When Lily took Ruby to Utopia as a kid, they played a game where they’d look at the people on the street and give them names. She looks like a Jody, he looks like a Daniel, that kid looks like a Sue. A game of classification, really. When her second round of pancakes arrived, Ruby had the impulse to name all three of the pancakes, too. But instead she looked up at the waiter—an old man with a dark brown spot in the white of his right eye, Angelo she would name him—and asked for extra butter. He put three small packets of butter before her. Then he looked at her harder and put two more packets down. She slathered the butter across the pancakes’ soft warm faces. She watched the butter and the ice cream scoop melt.
Her phone buzzed and buzzed. All of a sudden, like a Greek chorus of concern, the non-Carolines were texting her en masse. There was a party here, a brunch thing tomorrow, a new coffee shop opening up and looking to hire, wasn’t Ruby still searching for a job, didn’t she want to grab a drink soon?

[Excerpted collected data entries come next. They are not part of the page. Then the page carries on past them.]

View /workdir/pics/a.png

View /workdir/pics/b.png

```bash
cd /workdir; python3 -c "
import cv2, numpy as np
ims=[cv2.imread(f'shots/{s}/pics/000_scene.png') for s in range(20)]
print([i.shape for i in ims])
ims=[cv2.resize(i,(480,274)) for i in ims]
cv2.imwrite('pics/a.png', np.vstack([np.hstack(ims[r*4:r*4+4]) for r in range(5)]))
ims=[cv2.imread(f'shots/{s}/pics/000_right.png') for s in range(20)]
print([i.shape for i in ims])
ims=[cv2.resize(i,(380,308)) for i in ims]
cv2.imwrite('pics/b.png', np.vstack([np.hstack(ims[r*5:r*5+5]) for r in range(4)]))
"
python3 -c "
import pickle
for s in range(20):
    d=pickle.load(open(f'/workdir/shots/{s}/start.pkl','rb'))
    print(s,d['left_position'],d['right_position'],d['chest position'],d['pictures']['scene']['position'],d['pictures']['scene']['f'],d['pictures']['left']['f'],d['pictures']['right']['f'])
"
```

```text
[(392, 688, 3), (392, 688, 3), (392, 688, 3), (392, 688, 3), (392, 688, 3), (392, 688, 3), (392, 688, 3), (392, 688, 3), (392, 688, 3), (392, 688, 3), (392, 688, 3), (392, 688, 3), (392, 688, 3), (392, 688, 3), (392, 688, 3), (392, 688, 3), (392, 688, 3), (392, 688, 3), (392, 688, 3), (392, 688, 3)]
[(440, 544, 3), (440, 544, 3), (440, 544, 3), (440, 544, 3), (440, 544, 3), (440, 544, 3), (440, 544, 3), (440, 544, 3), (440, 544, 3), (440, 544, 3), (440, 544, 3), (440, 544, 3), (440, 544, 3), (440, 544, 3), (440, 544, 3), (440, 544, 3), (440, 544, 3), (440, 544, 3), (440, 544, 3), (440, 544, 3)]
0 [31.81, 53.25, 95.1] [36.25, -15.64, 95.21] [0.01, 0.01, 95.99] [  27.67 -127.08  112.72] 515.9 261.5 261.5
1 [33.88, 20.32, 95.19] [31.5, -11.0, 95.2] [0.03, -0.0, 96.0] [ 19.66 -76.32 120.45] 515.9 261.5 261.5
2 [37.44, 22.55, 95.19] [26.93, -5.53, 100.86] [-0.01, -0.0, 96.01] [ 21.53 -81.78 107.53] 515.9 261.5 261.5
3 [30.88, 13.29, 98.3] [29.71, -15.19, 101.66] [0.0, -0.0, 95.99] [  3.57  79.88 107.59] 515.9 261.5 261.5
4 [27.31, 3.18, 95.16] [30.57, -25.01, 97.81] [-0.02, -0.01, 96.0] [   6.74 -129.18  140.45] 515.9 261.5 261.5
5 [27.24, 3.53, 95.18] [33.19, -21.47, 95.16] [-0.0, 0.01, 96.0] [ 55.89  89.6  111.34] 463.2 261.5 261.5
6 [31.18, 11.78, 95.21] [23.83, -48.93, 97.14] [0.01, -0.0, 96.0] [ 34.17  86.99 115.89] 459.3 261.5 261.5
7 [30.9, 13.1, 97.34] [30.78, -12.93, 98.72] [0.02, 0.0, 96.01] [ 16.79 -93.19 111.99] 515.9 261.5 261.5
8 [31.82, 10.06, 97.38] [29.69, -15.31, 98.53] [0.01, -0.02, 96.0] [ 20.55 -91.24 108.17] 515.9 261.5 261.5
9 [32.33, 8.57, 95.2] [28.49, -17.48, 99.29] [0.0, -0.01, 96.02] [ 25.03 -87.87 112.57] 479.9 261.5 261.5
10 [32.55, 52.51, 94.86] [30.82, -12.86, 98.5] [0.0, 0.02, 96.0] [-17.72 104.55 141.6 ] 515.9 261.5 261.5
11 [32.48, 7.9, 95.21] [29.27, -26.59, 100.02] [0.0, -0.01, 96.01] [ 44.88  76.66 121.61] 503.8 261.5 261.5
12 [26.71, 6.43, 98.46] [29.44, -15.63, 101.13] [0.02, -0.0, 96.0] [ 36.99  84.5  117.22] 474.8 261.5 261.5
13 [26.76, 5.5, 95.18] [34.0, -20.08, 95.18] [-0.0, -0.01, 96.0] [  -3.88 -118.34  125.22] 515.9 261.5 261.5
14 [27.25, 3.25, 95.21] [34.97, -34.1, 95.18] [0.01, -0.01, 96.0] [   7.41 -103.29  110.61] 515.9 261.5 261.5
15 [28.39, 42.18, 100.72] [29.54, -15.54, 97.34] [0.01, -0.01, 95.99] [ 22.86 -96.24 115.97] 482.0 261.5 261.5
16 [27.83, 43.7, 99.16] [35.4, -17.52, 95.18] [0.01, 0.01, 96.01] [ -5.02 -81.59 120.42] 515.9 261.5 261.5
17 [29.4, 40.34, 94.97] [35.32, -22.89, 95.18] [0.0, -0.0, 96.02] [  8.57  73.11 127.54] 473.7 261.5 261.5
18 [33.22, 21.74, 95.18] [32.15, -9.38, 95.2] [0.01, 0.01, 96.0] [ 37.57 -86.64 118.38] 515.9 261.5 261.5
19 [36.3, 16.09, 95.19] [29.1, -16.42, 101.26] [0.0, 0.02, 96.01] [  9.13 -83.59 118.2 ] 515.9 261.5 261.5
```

She couldn’t bring herself to respond.
And after pancake number five, she realized why.
Because she was leaving them.
There had been more in Andy’s wallet than she had initially guessed—several hundred dollars—enough cash to get on a bus and go somewhere else. She wasn’t sure where she was going, but what seemed clear was that she needed to get out of the city. She would go somewhere with cheaper rents and work off her debt and she would be okay.
The man at the counter rolled up his newspaper. When he left, Angelo looked at Ruby and said, “We’re closing soon.” He gave her the check.
“I’m almost done.” She pointed to the remaining scraggles of pancake.
“You’re too young and cute to be here alone,” Angelo said. “I mean that not in a creepy way. I mean, are you doing okay?”
“I’m doing great,” Ruby said.
“Me, I’m very old, so it makes sense that I’m still here.” Angelo gestured out the window. “You know that park? By the subway? What would you call that place?”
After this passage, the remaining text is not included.